41:56 minutes
Cao Fei’s video La Town, 2014 depicts a mythical metropolis that has been destroyed by unknown forces. Although the damage is obvious, as the camera navigates across the elaborate, handmade dioramas, the inhabitants of La Town carry on with their activities and the normality of everyday life pervades. As the film progresses, the latent chaos and violence begin to emanate from every corner of the miniature city: a bloody briefcase left on the ground, a kidnapping scene, an axe murderer on the loose, a ferocious man-eating octopus—all rendering the darkness of this new post-apocalyptic world order. La Town is ridden with traces of a consumer capitalist society—such as a well known German supermarket, a McDonald’s, flickering neon Shell signs, and a movie theater playing Gone with the Wind —deliberately coupled with references to different cultures and time periods in order to make it impossible to decipher a time and place. These cultural signifiers are a reflection of Fei’s own experience of the paradoxes brought by a regime that incubated a voracious hyper-capitalism in her native Guangzhou, also known as “the world’s factory.” The dialogue in the film is based on the 1957 movie Hiroshima Mon Amour directed by Alain Resnais, with a screenplay written by Marguerite Duras. In both films we hear an ambiguous and nonlinear conversation in French where a man and a woman contradict each other, extenuating the discrepancy between what is and isn’t real. As with her virtual works La Town uses the city to address Fei’s ongoing concerns: the inaccuracy of memory, forgetfulness, and a tacit existentialism as we search for a greater truth in different facets of everyday life.

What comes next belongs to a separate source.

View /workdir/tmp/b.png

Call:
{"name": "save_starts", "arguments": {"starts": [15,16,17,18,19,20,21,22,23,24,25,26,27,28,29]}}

Cao Fei is a celebrated multimedia artist known for works that focus on the interplay between real and fictional worlds. Working across photography, performance, video, and digital media, her practice vividly reflects the zeitgeist of the late twentieth century and the role that image production has played in shaping youth culture in a digital era. Influenced by an array of forms of global pop culture—from Cantonese Pop and Japanese anime to American hip-hop—a common thread in her practice is the merging of everyday life with new forms of technology as a means to unveil society’s unfulfilled desires. Her pivotal film Whose Utopia , for example, showcases assembly line workers in a factory in China as they act out their aspirations in a backdrop of industrial machinery. In another key body of work, RMB City, Fei created a virtual city through the platform Second Life —an online space that mimics ‘the real world’—as a vehicle to express ideas that relate to modernization, capitalism, and consumer culture. Through these constructed worlds, Fei presents a profound meditation on the boundaries between the real and the fantastic and the sense of alienation that drives new generations to increasingly experience the world behind the veneer of their Avatars. For Fei, the digital world is an expression of our human condition, and as such, an avenue to reflect on these emerging forms of social consciousness.